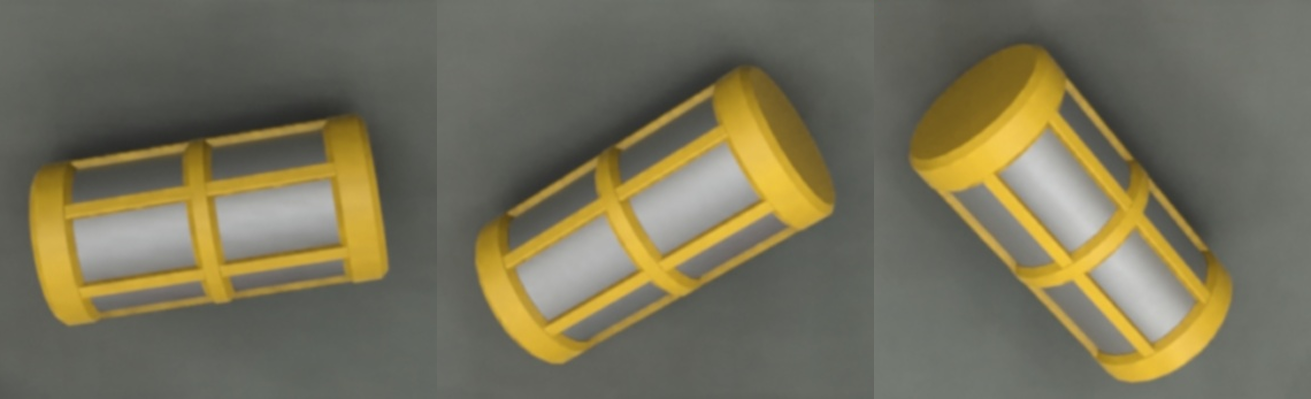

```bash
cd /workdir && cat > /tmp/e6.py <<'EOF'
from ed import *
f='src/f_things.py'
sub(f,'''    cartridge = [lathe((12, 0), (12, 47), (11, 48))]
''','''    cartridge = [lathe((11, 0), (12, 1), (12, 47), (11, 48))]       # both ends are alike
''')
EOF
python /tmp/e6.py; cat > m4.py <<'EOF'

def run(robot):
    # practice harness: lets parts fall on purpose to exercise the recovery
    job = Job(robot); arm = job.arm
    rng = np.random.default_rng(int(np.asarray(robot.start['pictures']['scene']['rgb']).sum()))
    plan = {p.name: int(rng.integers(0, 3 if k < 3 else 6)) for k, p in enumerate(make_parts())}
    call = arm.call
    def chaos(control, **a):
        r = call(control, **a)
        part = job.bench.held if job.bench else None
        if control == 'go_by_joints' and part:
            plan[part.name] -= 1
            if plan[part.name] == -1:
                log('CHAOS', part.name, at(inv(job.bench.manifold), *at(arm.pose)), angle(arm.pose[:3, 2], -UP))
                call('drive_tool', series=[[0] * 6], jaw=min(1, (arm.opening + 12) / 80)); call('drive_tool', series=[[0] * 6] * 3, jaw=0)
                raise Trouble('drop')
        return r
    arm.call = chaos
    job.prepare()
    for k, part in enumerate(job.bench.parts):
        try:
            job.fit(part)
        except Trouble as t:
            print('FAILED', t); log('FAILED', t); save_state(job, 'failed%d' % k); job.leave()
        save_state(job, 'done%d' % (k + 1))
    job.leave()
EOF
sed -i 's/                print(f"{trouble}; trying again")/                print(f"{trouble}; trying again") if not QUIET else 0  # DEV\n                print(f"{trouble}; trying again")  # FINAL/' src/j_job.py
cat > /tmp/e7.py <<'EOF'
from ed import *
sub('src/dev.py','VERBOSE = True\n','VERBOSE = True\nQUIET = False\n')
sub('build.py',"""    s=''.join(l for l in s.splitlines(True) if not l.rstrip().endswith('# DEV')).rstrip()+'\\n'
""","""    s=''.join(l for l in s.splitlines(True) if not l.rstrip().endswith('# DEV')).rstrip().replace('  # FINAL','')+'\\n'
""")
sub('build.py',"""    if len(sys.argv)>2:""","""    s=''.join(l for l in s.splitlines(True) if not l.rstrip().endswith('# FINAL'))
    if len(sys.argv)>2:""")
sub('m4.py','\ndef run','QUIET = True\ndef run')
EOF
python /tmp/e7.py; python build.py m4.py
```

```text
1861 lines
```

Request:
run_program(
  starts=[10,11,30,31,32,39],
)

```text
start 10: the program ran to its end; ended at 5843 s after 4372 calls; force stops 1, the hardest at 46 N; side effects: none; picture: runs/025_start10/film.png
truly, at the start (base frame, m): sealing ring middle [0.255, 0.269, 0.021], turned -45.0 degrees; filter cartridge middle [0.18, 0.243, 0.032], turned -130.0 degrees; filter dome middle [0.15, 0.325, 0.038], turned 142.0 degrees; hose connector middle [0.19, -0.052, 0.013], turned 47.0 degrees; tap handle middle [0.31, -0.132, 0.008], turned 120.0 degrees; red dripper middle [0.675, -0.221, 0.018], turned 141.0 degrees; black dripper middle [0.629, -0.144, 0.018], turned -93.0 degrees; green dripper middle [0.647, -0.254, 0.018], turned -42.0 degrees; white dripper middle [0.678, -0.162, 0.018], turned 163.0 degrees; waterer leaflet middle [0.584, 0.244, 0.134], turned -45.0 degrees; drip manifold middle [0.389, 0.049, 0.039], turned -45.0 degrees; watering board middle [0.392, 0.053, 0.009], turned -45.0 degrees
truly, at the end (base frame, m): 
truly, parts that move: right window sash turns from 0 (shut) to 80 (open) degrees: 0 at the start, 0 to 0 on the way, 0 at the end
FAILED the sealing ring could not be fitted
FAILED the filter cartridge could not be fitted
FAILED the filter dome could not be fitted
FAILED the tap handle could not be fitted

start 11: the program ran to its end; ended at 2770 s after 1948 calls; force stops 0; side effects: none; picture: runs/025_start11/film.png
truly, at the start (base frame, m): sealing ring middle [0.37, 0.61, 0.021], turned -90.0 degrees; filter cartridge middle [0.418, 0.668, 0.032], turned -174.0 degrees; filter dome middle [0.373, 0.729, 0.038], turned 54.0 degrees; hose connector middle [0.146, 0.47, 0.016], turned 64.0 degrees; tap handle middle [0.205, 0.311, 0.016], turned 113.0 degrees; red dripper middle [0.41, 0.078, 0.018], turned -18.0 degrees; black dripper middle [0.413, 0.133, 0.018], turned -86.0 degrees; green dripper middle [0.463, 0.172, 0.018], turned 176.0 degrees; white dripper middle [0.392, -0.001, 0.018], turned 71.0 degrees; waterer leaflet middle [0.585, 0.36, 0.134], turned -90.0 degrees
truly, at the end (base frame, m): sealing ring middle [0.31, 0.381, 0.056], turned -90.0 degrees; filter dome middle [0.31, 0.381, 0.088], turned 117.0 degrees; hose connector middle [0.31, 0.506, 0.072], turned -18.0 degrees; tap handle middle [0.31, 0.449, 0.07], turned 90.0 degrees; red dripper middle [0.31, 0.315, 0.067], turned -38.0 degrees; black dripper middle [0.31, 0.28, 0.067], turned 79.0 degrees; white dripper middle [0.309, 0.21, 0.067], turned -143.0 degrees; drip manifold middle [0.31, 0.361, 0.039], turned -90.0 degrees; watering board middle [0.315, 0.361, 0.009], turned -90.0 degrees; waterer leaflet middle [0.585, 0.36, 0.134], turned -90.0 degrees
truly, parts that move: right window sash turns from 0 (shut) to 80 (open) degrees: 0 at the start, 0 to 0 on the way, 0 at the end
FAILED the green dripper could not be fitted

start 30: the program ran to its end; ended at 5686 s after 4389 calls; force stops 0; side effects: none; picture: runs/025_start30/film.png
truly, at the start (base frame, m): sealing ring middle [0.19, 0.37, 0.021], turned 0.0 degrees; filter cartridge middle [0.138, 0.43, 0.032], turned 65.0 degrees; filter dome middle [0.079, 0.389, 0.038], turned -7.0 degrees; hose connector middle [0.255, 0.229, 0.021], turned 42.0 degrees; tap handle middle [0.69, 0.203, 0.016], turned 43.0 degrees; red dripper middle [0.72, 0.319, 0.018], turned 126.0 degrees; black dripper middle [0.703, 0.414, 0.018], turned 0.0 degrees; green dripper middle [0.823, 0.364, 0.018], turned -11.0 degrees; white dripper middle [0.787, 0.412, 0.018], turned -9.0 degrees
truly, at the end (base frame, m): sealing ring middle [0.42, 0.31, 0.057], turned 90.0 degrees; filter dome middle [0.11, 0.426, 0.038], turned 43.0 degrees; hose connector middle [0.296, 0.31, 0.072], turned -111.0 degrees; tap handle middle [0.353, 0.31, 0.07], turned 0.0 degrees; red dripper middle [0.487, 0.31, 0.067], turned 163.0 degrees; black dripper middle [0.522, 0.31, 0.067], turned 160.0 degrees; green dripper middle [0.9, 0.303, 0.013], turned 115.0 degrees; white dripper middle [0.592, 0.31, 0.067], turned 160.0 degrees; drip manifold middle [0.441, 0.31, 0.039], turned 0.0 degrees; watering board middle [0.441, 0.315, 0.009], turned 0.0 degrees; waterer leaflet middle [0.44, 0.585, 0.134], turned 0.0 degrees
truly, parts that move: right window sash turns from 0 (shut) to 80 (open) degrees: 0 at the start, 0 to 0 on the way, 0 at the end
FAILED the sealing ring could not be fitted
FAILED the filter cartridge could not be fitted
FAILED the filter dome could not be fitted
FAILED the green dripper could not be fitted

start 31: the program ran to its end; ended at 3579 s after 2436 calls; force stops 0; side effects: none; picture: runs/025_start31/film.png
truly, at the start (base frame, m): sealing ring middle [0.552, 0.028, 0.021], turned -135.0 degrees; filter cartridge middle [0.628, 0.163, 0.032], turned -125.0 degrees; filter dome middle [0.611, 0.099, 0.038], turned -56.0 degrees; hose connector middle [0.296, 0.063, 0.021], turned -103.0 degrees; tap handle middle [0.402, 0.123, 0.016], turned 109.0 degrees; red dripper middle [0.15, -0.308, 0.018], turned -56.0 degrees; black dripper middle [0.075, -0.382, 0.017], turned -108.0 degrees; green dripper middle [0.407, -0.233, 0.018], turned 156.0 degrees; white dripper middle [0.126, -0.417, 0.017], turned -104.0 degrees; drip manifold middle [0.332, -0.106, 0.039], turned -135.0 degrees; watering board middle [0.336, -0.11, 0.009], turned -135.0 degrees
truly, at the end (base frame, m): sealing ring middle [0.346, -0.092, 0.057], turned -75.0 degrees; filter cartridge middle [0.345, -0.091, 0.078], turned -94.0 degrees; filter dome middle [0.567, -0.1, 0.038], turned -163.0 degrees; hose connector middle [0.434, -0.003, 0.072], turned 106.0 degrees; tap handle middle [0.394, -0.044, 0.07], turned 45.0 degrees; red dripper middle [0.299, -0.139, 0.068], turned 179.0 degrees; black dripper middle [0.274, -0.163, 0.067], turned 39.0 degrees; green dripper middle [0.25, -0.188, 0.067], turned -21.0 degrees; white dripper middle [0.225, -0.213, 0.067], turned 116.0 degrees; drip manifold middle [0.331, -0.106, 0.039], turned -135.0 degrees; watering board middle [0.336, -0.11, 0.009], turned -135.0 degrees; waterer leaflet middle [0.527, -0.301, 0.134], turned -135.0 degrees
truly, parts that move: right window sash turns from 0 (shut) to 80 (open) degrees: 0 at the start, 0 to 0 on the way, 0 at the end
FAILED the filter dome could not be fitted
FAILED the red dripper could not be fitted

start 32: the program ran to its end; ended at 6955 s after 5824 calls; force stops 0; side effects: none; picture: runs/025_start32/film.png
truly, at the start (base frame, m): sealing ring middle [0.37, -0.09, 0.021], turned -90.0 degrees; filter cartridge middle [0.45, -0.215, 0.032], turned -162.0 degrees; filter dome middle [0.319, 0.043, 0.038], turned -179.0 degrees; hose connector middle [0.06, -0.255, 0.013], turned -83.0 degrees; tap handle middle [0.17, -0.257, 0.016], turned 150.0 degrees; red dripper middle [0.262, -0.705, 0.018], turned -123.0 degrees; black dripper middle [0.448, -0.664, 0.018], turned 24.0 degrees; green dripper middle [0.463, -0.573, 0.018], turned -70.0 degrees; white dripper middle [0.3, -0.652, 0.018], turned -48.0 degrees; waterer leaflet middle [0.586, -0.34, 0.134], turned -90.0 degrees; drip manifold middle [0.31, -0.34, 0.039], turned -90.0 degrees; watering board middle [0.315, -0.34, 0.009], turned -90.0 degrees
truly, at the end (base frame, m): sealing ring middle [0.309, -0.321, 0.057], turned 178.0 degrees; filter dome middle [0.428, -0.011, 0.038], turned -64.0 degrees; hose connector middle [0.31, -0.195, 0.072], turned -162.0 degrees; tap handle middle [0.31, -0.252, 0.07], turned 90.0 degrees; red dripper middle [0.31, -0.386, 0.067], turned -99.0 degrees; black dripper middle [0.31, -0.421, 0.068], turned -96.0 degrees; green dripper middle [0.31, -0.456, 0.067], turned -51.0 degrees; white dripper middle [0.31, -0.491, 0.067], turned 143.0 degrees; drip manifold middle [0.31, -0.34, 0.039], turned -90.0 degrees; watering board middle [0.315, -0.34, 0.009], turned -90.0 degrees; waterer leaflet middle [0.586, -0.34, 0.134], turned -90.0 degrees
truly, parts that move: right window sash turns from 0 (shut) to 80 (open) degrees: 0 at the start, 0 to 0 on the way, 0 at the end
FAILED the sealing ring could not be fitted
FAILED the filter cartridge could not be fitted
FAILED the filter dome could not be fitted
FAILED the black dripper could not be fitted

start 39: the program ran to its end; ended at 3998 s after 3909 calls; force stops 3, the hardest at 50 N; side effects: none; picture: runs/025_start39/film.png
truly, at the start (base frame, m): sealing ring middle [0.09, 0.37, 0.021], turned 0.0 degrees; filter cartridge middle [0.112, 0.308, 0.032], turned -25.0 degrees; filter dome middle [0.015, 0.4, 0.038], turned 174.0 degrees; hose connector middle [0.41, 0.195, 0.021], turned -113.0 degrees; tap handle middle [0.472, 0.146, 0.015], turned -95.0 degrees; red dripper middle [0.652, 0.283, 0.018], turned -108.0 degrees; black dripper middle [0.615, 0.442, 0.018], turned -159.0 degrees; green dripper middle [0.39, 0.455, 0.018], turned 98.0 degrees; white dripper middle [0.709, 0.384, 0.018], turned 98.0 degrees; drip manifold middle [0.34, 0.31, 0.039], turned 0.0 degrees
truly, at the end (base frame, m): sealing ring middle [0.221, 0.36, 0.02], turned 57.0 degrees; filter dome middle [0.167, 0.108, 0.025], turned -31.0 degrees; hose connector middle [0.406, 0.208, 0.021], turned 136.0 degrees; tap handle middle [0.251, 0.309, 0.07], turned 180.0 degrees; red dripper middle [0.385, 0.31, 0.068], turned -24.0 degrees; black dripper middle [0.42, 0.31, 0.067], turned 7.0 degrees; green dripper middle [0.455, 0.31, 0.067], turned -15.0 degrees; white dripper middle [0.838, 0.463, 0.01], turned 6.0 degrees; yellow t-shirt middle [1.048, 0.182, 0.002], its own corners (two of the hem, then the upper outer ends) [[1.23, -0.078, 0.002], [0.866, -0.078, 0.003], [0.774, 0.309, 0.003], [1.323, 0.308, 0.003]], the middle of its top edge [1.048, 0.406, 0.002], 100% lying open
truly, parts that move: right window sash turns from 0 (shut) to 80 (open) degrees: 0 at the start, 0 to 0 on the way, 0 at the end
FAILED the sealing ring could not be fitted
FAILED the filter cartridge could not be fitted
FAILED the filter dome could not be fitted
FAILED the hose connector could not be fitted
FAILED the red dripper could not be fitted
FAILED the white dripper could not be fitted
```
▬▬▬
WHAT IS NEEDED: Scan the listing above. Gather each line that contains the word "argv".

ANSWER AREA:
sub('build.py',"""    if len(sys.argv)>2:""","""    s=''.join(l for l in s.splitlines(True) if not l.rstrip().endswith('# FINAL'))
    if len(sys.argv)>2:""")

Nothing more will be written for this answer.